The journal entries and the subsidiary inventory ledger for Item 127B are shown in Exhibit 5 as follows:

  1. The beginning balance on January 1 is $20,000 (1,000 units at a unit cost of $20).
  2. On January 4, 700 units were sold at a price of $30 each for sales of $21,000 (700 units x $30). The cost of merchandise sold is $14,000 (700 units at a unit cost of $20.00). After the sale, there remains $6,000 of inventory (300 units at a unit cost of $20.00).
  3. On January 10, $11,200 is purchased (500 units at a unit cost of $22.40). After the purchase, the weighted average unit cost of $21.50 is determined by dividing the total cost of the inventory on hand of $17,200 ($6,000 + $11,200) by the total quantity of inventory on hand of 800 (300 + 500) units. Thus, after the purchase, the inventory consists of 800 units at $21.50 per unit for a total cost of $17,200.
  4. On January 22, 360 units are sold at a price of $30 each for sales of $10,800 (360 units x $30). Using weighted average, the cost of merchandise sold is $7,740 (360 units x $21.50 per unit). After the sale, there remains $9,460 of inventory (440 units x $21.50 per unit).
  5. The January 28 sale and January 30 purchase are recorded in a similar manner.
  6. The ending balance on January 31 is $18,280 (800 units x $22.85 per unit).

4. Computerized Perpetual Inventory Systems

A perpetual inventory system may be used in a manual accounting system. However, if there are many inventory transactions, such a system is costly and time consuming. In almost all cases, perpetual inventory systems are computerized.
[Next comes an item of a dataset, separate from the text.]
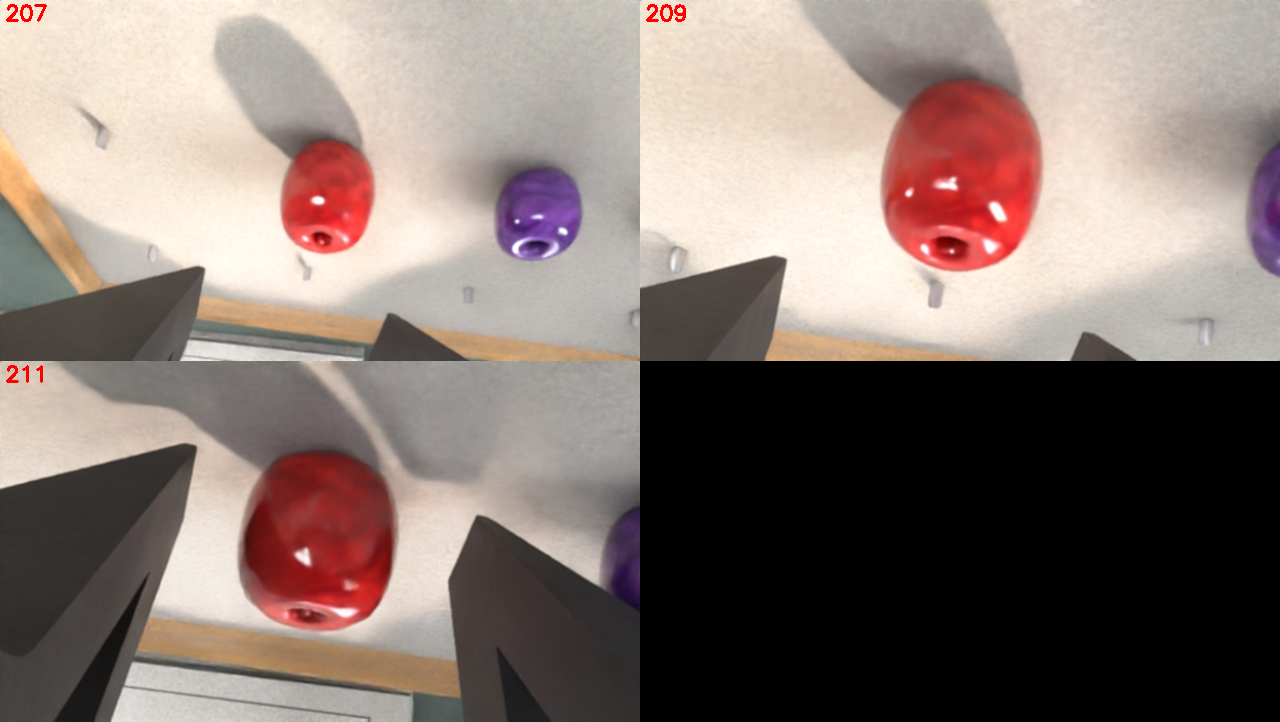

Computerized perpetual inventory systems are useful to managers in controlling and managing inventory. For example, fast-selling items can be reordered before the stock runs out. Sales patterns can also be analyzed to determine when to mark down merchandise or when to restock seasonal merchandise. Finally, inventory data can be used in evaluating advertising campaigns and sales promotions.